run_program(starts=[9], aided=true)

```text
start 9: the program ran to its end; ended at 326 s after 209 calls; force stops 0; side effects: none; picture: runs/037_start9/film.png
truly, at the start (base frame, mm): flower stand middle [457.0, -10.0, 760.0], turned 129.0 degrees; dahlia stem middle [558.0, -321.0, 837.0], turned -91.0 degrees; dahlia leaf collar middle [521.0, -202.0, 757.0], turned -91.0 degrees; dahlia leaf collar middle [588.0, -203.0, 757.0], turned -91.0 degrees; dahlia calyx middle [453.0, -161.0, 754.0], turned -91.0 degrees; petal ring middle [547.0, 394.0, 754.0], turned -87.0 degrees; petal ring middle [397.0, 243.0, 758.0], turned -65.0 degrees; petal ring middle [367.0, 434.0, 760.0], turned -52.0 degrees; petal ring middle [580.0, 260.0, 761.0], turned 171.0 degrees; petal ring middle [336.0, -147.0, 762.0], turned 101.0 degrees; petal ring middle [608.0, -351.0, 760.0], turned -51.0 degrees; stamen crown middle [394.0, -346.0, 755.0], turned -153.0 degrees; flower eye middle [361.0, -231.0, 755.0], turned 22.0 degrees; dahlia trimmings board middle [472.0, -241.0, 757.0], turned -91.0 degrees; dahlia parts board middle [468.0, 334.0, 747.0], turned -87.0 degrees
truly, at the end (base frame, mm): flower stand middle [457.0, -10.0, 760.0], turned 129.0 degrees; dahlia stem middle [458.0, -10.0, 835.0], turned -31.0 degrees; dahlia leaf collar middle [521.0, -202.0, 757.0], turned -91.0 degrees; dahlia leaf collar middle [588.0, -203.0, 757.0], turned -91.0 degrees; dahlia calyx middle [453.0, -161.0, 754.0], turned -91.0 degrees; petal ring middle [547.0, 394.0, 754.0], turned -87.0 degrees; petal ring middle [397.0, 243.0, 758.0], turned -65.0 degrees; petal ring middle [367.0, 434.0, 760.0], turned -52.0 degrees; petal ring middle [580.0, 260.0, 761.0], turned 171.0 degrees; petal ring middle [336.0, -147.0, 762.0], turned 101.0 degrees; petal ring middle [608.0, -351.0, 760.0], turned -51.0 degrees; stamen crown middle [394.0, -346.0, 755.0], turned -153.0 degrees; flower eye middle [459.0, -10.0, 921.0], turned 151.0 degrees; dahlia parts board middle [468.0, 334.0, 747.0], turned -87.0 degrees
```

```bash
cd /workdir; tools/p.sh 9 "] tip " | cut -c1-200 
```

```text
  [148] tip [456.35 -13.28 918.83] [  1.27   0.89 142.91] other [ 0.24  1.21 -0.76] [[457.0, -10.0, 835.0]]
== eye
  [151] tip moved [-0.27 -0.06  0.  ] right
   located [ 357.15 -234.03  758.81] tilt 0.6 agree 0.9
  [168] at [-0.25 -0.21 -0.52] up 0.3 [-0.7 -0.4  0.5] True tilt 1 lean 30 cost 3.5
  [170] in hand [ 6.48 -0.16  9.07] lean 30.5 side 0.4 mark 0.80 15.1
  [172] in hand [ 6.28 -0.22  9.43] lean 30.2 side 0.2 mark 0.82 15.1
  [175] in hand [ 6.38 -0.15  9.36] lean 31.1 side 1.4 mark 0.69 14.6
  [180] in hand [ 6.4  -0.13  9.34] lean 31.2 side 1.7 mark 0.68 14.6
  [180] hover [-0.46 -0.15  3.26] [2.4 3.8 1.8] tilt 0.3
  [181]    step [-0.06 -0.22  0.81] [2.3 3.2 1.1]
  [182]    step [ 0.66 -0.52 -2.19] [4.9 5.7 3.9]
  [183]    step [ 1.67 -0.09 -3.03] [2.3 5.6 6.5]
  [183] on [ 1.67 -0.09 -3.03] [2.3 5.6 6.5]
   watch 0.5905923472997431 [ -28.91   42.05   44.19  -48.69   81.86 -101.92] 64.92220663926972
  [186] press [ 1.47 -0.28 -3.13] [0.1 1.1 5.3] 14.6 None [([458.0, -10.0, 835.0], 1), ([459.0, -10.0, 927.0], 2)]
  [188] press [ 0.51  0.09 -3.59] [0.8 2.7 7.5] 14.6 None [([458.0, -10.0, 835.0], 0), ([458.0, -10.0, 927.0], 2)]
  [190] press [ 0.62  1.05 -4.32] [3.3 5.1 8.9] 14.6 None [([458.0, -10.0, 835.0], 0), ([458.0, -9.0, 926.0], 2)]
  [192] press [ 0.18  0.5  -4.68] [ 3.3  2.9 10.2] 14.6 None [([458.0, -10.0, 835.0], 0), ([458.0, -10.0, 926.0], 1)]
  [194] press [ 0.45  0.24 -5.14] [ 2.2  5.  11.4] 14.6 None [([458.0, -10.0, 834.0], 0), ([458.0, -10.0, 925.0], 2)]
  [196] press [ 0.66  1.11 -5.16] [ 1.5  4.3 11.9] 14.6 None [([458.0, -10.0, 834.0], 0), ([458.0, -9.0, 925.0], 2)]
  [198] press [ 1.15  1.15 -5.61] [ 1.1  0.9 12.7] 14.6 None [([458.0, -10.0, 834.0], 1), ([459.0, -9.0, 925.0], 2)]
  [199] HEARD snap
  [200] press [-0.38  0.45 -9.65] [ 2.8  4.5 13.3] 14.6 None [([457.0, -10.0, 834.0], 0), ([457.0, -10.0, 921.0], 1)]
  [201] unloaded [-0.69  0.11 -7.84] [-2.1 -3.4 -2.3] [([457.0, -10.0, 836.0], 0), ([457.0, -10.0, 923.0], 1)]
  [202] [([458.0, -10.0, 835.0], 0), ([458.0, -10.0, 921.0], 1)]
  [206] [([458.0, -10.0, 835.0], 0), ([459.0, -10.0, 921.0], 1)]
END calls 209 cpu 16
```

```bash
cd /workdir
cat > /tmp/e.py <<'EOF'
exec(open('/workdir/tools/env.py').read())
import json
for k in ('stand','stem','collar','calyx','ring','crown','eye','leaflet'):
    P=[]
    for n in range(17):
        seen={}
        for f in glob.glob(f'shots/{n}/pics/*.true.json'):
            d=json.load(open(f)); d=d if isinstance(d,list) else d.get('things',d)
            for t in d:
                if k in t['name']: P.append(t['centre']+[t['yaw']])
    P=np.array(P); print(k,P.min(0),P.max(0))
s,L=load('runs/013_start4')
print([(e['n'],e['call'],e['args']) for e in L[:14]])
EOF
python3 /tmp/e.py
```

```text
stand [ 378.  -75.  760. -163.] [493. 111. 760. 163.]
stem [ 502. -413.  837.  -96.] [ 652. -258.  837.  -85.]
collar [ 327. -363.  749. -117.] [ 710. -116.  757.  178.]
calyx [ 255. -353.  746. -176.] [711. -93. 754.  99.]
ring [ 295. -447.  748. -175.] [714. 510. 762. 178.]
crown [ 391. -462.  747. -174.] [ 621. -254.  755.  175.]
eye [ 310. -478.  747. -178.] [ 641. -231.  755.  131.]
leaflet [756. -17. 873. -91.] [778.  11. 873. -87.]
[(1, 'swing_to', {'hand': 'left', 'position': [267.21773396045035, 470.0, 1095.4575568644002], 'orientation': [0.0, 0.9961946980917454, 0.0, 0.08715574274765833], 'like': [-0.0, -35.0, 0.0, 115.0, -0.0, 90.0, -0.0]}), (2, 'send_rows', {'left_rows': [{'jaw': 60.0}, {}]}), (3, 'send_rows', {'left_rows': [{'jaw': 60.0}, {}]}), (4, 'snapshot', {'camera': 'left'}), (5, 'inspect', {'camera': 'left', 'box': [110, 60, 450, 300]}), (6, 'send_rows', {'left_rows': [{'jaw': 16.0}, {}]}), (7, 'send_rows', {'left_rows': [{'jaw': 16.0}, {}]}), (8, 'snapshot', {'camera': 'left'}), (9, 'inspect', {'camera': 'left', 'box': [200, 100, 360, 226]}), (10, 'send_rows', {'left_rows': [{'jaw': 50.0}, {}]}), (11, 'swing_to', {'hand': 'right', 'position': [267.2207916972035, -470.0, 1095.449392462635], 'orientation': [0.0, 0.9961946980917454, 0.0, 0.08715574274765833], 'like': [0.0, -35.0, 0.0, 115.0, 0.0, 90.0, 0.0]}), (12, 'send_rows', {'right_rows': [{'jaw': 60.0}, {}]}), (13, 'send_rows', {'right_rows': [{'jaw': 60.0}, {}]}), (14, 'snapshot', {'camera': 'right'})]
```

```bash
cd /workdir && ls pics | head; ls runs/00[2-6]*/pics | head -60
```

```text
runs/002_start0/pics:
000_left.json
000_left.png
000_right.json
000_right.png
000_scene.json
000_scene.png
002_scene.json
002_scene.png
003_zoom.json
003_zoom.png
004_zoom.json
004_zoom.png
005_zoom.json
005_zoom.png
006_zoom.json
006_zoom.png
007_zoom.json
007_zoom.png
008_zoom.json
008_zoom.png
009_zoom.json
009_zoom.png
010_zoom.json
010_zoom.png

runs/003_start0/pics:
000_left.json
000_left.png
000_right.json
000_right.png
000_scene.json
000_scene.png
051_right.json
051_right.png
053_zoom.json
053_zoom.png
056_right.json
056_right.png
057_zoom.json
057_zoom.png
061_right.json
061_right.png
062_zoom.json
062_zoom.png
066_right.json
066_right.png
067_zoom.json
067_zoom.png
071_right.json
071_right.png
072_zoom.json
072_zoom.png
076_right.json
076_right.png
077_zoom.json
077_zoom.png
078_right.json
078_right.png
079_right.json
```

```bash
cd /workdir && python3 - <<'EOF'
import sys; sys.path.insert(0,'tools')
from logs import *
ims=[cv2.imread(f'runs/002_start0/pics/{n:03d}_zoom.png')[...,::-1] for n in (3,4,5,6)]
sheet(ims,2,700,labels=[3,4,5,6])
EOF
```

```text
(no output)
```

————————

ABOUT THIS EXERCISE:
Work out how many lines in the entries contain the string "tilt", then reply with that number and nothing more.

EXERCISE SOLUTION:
3